Até 1978, o deserto... Inclusive, as novas condições políticas levaram a que houvesse um certo receio de retaliações, porque as forças mais activas dessa época consideravam as manifestações de cariz académico tradicional como "reaccionárias". Mas, neste ano, um arranque bem forte faz com que as velhas "Tradições Académicas" apareçam à luz do dia mais limpas da lama que as cobria desde à alguns anos. Ouviam-se impropérios, receberam-se frutas podres, pedras, etc., mas não se parou. A "Mini-Queima" - como ficou conhecida a de 1978 - foi o primeiro passo para o reatar das Tradições, que até hoje não pararam de crescer, em aderentes e entusiasmo.  
(in QVID PRAXIS? (PORTVCALENSIS), Cabral, Manuel e Marrana, Rui; Porto, 1982, AEUCP)

No ano seguinte, vencidos os receios sentidos por muita gente, realiza-se uma Queima mais alargada. Surgem duas comissões organizadoras, uma que congregava elementos da FCUP, FPCEUP, FEP, FCNAUP e do ISCAP, que apresentou a ideia da "Semana da Academia" e uma outra, composta por elementos da FEUP, FMUP, FFUP, FMDUP e ICBAS que formavam a comissão intitulada de "Secretariado da Queima das Fitas Tradicional". Só a última singrou. A primeira acabou por se afundar com os organizadores, "nos pantanais do sectarismo político".

O "Secretariado da Queima das Fitas Tradicional" desde logo contou com a adesão de uma grande maioria dos académicos. Na conferência de imprensa que realizaram, afirmaram:
Estudantes que somos de uma Academia velha de décadas e rica de tradições e valores, rejeitamos a ideia de que fazer-se tradição seja fazer-se política, como reprovamos a actuação daqueles que, hoje, mais espalhando este conceito, ontem se aproveitaram das tradições para a promoção dos seus ideais (...) 
(in O Primeiro de Janeiro, 5 de Maio de 1979)

E nesse ano, lá saíram para a rua os carros alegóricos decididos a reatar a tradição, tendo tido já muita gente de todas as condições a vê-los passar e a manifestar o seu apoio.

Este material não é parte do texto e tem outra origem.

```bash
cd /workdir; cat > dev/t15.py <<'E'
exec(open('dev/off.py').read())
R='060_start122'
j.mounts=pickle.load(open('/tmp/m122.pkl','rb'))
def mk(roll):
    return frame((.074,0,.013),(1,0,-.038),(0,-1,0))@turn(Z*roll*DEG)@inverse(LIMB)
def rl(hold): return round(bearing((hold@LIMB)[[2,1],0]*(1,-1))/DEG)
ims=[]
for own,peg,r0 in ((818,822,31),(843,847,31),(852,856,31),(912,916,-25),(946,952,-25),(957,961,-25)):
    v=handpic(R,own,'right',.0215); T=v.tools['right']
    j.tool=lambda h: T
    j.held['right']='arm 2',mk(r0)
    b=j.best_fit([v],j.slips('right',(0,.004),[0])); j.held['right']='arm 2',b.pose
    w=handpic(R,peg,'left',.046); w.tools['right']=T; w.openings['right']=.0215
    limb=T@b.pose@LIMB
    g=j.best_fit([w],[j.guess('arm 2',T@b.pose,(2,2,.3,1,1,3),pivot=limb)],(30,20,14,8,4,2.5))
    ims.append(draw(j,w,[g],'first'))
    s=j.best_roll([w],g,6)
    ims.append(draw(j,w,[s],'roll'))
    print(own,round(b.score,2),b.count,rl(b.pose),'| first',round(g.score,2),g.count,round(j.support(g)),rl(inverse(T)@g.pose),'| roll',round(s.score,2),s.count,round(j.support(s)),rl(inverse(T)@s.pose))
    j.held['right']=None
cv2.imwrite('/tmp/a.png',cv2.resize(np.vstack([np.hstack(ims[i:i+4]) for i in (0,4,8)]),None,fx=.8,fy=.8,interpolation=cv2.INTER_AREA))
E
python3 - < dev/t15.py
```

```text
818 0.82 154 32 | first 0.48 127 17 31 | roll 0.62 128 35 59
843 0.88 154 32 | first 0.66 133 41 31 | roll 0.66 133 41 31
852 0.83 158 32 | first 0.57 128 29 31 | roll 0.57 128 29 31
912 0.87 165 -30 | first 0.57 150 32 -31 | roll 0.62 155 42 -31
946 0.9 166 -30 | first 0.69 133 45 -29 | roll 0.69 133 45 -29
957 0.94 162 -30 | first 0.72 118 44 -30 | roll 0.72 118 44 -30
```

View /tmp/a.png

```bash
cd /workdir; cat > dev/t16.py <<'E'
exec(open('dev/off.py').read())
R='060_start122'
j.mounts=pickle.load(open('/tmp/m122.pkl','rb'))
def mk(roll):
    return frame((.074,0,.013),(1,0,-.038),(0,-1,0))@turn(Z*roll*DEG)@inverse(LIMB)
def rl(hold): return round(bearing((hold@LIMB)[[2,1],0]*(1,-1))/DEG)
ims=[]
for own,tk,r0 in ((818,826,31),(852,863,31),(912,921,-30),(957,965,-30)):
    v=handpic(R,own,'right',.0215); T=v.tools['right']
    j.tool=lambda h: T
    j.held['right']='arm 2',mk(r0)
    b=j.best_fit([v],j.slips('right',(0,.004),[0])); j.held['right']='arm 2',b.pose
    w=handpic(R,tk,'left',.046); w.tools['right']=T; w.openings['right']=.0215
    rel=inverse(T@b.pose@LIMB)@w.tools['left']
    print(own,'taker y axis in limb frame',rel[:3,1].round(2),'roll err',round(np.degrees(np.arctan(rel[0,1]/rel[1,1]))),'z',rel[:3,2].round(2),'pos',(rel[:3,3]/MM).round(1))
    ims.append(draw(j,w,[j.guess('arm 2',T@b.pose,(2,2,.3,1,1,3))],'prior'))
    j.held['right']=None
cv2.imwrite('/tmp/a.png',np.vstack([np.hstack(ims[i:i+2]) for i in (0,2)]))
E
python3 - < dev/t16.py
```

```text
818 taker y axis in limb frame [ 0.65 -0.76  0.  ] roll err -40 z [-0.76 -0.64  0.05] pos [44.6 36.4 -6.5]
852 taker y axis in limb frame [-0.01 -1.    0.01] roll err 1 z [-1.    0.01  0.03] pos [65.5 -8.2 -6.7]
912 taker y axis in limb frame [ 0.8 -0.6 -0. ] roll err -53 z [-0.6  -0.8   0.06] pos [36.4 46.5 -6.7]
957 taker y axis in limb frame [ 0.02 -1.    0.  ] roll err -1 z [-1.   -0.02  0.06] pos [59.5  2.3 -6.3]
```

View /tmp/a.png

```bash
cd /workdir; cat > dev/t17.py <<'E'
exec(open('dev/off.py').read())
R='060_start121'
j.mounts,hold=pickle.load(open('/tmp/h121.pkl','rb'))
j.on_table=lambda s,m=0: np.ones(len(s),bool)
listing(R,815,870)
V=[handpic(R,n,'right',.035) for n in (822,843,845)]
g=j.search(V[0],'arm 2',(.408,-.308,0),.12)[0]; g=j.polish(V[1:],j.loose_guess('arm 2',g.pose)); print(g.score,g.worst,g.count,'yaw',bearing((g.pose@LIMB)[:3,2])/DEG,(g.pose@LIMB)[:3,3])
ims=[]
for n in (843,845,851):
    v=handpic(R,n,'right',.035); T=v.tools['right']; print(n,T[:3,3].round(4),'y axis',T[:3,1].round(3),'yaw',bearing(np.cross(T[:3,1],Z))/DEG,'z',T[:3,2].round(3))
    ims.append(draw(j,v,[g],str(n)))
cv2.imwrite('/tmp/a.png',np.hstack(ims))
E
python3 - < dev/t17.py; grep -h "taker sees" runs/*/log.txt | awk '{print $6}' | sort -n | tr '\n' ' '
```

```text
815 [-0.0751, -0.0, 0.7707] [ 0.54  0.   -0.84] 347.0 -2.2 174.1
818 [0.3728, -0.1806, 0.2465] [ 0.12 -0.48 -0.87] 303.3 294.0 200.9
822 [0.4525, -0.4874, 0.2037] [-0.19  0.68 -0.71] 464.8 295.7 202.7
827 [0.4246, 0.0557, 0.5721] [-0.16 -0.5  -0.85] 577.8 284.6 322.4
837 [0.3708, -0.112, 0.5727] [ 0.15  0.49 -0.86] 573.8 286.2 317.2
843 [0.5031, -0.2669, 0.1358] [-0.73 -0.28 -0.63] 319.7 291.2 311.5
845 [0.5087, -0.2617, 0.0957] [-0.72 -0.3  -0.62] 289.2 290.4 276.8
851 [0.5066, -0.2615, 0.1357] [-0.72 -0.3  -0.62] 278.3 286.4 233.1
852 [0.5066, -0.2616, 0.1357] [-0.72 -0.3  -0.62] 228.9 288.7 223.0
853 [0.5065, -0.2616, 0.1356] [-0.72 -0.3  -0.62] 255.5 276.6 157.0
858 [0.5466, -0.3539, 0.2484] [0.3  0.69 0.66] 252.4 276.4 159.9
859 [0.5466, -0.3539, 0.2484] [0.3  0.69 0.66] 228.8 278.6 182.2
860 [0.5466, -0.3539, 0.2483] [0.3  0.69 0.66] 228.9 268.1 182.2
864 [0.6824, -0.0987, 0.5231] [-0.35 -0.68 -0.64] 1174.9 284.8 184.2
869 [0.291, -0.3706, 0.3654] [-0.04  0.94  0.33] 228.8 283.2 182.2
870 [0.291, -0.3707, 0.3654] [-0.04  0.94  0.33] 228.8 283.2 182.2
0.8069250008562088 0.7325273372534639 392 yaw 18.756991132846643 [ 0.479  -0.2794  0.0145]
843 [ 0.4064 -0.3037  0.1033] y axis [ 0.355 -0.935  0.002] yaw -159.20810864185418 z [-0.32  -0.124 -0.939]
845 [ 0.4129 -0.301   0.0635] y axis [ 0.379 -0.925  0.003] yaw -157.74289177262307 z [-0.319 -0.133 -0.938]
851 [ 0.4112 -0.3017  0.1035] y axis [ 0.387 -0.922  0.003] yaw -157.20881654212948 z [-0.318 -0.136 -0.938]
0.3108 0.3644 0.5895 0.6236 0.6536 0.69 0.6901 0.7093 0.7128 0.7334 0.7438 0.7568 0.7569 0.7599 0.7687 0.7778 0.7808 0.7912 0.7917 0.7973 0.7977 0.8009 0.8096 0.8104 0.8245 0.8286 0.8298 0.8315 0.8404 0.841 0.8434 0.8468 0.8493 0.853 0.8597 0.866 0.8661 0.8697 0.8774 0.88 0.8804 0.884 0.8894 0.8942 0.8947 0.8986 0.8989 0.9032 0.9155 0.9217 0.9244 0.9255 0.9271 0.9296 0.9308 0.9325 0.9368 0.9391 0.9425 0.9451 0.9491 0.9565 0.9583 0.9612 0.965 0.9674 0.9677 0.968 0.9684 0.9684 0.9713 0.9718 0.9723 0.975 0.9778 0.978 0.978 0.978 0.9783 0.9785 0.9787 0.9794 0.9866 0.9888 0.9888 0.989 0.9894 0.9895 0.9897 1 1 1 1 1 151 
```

A Missa da Benção das Pastas desse ano foi efectuada na Igreja dos Clérigos, tendo sido celebrada pelo Rev. Prof. Doutor Bernardo Xavier Coutinho, que na missa disse aos estudantes:
O que se está a realizar hoje não é uma alienação. Somos conscientes, temos personalidade e sabemos o que queremos. O futuro é sempre a projecção do passado e o presente só existe quando temos a coragem e a ombridade de tomar posições, como a que estamos a tomar aqui. Não vos deixeis intimidar. Sois os continuadores de uma tradição muito antiga, de médicos, de engenheiros e eruditos. Aqui, na Igreja construída por Nasoni, na Igreja precursora do barroco, o arquitecto deve ter dado dois pulos de satisfação na sua tumba, por vós aqui estardes! 
(in O Primeiro de Janeiro, 18 de Junho de 1979)

Belas palavras, de facto, que muito significado e valor dão a tal manifestação tradicional.

Até hoje, a velhinha Queima continua a ser popular, provocando sentimentos vários por quem a vive intensamente. Quem a vive, leva-a para a vida, como um traço de nós próprios e que nos orgulha de sermos Estudantes.